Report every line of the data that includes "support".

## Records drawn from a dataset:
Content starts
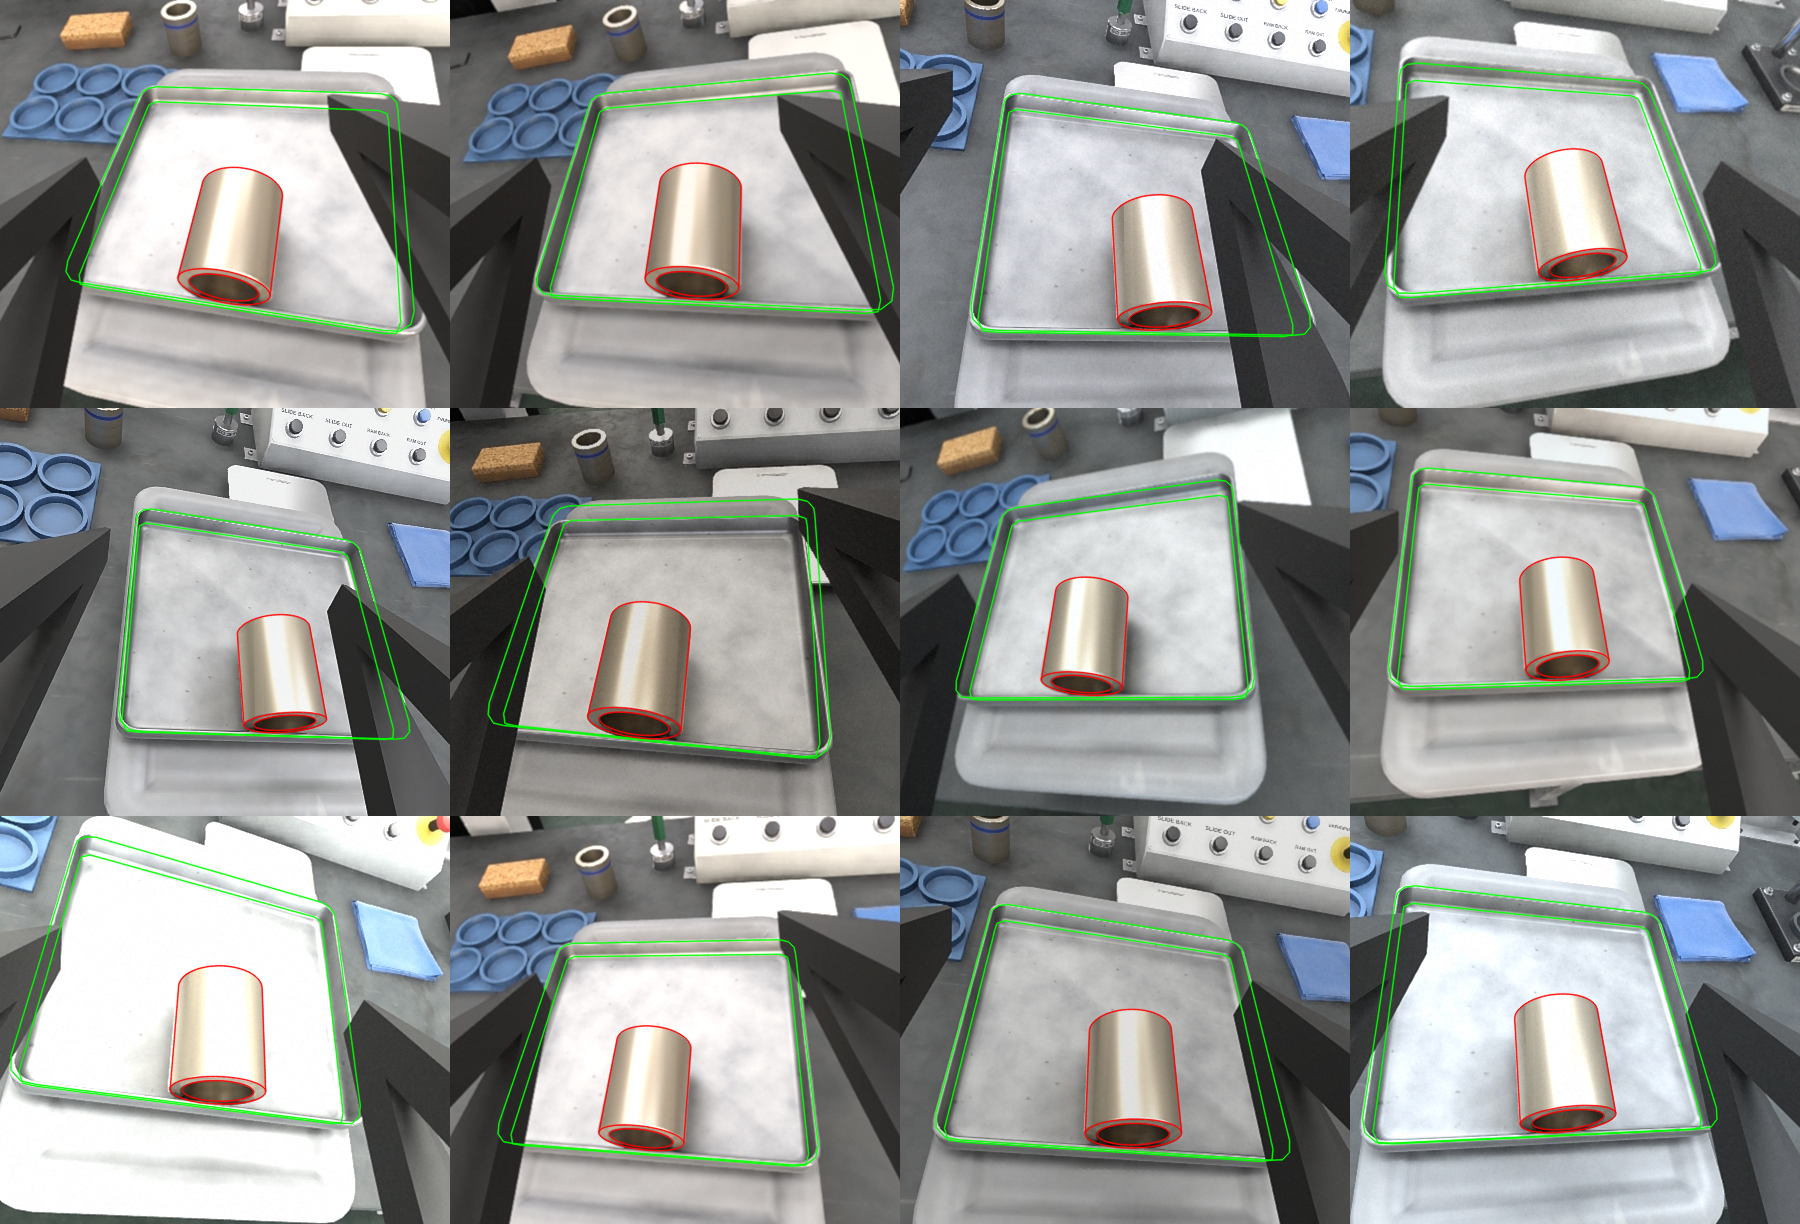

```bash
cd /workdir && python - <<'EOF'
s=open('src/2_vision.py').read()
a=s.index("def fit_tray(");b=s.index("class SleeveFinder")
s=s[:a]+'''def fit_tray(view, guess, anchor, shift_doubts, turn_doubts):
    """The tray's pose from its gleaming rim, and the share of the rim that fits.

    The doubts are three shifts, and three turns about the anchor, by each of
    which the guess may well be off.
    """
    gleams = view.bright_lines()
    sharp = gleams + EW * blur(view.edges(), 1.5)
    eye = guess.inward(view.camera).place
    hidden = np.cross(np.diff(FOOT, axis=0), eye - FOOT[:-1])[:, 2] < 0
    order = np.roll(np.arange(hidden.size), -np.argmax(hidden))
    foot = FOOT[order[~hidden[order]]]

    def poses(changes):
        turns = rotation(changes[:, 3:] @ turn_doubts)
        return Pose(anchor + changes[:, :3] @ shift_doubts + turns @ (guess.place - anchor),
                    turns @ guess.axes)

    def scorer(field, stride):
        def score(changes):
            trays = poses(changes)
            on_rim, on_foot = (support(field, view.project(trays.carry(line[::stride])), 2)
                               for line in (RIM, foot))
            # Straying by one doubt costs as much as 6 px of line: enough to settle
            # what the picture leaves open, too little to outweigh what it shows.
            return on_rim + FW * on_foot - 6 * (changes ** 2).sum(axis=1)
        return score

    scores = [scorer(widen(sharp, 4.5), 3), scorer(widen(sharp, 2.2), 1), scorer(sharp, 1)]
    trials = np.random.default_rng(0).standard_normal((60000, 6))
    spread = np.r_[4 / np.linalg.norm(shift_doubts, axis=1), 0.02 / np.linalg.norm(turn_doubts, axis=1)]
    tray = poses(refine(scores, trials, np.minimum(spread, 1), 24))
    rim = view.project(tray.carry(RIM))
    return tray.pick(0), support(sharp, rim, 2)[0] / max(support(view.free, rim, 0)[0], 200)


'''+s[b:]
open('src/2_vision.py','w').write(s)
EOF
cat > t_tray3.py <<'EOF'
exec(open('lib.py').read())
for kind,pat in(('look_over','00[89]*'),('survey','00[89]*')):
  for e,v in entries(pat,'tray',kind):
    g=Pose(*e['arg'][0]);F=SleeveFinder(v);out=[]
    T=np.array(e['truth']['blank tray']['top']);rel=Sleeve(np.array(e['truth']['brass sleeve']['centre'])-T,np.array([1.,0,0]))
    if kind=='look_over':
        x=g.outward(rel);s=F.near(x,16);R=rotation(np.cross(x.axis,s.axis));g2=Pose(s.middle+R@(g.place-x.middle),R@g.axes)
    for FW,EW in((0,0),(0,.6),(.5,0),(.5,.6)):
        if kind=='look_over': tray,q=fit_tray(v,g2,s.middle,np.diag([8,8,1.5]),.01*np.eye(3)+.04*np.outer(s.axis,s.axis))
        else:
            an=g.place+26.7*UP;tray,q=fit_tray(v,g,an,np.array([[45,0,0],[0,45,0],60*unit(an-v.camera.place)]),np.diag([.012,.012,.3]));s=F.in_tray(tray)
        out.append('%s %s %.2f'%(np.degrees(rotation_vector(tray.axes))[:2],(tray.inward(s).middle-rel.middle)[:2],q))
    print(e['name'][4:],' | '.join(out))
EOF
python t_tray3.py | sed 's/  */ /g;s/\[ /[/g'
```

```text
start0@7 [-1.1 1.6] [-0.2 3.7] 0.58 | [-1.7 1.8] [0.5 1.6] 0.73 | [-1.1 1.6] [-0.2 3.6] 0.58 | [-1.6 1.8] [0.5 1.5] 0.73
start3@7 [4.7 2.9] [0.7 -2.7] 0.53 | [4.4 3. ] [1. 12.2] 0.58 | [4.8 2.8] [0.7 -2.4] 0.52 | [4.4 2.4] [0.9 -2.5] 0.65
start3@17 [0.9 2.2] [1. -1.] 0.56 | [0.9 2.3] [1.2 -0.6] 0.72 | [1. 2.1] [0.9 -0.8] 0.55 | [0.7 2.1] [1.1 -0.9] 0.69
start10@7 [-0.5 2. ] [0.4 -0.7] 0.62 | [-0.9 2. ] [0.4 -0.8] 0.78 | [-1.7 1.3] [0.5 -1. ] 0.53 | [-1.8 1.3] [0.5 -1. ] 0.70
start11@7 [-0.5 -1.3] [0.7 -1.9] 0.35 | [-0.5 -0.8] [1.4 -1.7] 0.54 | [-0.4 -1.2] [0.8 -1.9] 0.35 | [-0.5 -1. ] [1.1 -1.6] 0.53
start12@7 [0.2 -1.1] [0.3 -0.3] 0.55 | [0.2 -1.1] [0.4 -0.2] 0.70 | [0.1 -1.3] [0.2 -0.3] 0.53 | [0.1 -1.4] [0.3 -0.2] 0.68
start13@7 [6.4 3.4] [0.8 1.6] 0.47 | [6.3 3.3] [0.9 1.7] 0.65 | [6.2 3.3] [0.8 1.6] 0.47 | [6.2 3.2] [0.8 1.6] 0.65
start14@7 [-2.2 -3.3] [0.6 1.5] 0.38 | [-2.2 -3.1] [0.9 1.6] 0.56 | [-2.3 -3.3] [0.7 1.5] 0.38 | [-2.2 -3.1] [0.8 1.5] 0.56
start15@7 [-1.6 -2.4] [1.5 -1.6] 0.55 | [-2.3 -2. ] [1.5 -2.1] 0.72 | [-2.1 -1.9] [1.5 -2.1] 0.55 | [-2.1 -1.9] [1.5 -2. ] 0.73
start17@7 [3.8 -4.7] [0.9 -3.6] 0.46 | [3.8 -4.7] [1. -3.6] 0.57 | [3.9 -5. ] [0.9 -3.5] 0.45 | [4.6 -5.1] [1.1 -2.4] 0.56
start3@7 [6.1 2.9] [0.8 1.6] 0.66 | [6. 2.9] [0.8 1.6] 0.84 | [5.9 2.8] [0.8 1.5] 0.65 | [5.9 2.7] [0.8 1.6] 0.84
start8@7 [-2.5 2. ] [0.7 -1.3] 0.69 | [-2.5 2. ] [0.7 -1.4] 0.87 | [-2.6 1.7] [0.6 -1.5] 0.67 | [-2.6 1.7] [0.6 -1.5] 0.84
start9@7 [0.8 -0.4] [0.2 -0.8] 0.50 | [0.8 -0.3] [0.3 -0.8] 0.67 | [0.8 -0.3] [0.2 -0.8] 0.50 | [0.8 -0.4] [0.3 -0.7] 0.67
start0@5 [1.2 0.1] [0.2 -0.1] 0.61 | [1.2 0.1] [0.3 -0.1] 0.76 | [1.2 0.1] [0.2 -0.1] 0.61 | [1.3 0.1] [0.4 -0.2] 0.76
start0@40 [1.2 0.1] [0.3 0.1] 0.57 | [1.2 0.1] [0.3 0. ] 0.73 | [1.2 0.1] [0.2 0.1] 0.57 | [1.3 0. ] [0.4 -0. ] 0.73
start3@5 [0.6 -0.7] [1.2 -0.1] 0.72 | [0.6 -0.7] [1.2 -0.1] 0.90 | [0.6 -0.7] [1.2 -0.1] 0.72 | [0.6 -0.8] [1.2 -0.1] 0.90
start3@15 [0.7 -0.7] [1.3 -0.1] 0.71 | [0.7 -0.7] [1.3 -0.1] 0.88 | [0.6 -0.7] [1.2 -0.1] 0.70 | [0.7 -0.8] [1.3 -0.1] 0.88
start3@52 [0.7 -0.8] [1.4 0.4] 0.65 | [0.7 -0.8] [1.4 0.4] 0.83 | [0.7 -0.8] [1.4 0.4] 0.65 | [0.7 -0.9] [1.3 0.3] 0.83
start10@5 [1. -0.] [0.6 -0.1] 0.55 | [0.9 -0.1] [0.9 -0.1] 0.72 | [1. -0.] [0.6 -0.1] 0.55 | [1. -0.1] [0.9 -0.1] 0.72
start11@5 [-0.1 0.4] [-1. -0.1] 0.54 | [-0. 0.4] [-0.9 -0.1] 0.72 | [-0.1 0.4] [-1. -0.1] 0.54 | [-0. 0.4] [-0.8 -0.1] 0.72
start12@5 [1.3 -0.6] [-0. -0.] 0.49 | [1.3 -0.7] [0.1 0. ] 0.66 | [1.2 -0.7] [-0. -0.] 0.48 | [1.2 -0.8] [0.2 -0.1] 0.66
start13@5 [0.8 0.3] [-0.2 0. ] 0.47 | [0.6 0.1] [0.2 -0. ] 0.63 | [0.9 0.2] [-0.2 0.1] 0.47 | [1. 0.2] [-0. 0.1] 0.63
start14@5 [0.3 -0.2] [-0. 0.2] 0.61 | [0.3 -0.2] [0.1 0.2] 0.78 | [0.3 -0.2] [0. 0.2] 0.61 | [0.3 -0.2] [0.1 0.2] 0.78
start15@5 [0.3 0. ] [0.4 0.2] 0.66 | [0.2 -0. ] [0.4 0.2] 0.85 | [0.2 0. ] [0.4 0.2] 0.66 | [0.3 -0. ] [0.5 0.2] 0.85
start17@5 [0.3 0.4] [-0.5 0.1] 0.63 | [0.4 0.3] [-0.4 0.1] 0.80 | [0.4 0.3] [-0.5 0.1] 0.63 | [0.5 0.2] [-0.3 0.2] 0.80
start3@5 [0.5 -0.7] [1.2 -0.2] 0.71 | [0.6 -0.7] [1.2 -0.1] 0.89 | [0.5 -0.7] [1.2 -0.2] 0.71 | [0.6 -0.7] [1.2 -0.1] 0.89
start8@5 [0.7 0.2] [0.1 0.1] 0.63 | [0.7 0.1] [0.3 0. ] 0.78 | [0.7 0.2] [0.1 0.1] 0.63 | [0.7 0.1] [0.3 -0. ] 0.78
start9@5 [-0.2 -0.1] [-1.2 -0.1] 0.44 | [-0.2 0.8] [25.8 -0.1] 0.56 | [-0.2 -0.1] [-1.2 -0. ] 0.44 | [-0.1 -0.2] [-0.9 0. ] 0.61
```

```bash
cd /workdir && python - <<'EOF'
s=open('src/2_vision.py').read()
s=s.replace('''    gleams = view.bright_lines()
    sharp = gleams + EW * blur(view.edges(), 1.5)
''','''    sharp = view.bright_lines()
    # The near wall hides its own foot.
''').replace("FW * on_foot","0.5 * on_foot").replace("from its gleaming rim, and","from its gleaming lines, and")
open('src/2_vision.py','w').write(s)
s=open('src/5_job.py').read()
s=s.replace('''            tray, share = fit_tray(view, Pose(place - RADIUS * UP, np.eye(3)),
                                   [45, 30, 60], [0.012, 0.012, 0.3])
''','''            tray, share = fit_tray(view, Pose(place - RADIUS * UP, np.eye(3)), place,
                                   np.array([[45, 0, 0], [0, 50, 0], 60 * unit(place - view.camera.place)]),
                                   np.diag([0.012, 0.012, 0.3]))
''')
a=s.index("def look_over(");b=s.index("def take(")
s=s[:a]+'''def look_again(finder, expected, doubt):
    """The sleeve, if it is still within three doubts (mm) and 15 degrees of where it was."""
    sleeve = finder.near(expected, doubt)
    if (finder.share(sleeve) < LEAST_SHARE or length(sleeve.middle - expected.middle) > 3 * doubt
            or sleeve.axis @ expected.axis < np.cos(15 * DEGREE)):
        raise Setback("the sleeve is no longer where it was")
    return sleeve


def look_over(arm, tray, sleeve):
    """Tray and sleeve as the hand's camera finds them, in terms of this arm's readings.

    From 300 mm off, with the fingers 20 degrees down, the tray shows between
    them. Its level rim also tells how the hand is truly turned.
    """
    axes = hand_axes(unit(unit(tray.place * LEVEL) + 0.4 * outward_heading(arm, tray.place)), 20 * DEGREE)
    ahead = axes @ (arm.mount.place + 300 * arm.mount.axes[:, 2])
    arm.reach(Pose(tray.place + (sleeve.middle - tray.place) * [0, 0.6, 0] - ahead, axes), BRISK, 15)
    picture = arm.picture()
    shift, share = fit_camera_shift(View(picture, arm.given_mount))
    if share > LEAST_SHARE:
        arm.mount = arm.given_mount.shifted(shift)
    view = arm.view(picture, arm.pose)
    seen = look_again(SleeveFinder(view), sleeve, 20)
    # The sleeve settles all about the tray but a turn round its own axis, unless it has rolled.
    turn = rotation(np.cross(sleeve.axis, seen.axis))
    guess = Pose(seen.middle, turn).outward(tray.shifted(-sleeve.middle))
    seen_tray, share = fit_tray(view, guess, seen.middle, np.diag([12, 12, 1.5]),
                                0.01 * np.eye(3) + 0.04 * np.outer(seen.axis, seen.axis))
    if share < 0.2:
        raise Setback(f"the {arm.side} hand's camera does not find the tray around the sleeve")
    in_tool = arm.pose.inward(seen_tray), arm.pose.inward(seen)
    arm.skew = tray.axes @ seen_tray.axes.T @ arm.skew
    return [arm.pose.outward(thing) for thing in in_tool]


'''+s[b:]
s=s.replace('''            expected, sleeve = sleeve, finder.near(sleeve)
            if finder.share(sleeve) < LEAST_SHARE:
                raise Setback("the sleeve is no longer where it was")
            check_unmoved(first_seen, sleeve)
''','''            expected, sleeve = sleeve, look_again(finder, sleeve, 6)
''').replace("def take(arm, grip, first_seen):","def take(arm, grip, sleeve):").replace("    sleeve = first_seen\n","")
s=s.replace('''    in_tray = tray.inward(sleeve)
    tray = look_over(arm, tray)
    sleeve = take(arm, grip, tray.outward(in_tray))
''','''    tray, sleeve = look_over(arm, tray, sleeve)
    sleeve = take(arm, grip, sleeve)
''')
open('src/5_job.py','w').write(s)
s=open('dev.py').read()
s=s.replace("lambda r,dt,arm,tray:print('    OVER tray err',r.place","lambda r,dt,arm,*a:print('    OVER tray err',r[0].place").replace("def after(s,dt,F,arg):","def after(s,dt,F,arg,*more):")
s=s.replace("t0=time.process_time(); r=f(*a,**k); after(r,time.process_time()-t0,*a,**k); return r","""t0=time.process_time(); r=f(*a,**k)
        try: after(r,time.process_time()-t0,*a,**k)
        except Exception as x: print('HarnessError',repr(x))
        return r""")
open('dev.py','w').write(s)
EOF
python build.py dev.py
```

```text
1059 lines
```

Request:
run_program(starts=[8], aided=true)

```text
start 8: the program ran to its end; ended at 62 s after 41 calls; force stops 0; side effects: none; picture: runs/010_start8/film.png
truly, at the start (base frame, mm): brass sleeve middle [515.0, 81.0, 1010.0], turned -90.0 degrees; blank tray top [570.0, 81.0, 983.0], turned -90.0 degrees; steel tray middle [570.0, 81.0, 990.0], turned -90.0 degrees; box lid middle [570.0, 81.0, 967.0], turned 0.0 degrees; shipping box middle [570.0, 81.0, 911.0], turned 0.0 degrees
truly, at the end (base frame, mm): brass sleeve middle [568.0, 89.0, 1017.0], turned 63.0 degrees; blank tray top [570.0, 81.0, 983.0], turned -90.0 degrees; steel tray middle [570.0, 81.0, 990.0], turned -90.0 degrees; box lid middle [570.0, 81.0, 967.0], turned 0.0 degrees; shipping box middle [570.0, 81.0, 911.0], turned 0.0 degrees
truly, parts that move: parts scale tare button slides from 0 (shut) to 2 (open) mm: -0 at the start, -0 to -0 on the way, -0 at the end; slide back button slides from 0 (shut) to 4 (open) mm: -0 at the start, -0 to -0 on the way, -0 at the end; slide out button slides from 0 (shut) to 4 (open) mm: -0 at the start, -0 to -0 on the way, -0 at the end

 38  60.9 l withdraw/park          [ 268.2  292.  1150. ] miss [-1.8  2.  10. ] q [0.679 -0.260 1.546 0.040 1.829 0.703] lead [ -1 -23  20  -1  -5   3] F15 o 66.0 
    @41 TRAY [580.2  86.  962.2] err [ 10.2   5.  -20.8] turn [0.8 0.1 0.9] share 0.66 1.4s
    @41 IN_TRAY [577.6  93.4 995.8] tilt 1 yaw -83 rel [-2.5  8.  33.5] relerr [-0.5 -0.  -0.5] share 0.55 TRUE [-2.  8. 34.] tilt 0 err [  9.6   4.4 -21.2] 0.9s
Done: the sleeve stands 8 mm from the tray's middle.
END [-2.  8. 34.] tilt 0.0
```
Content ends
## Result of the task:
            on_rim, on_foot = (support(field, view.project(trays.carry(line[::stride])), 2)
    return tray.pick(0), support(sharp, rim, 2)[0] / max(support(view.free, rim, 0)[0], 200)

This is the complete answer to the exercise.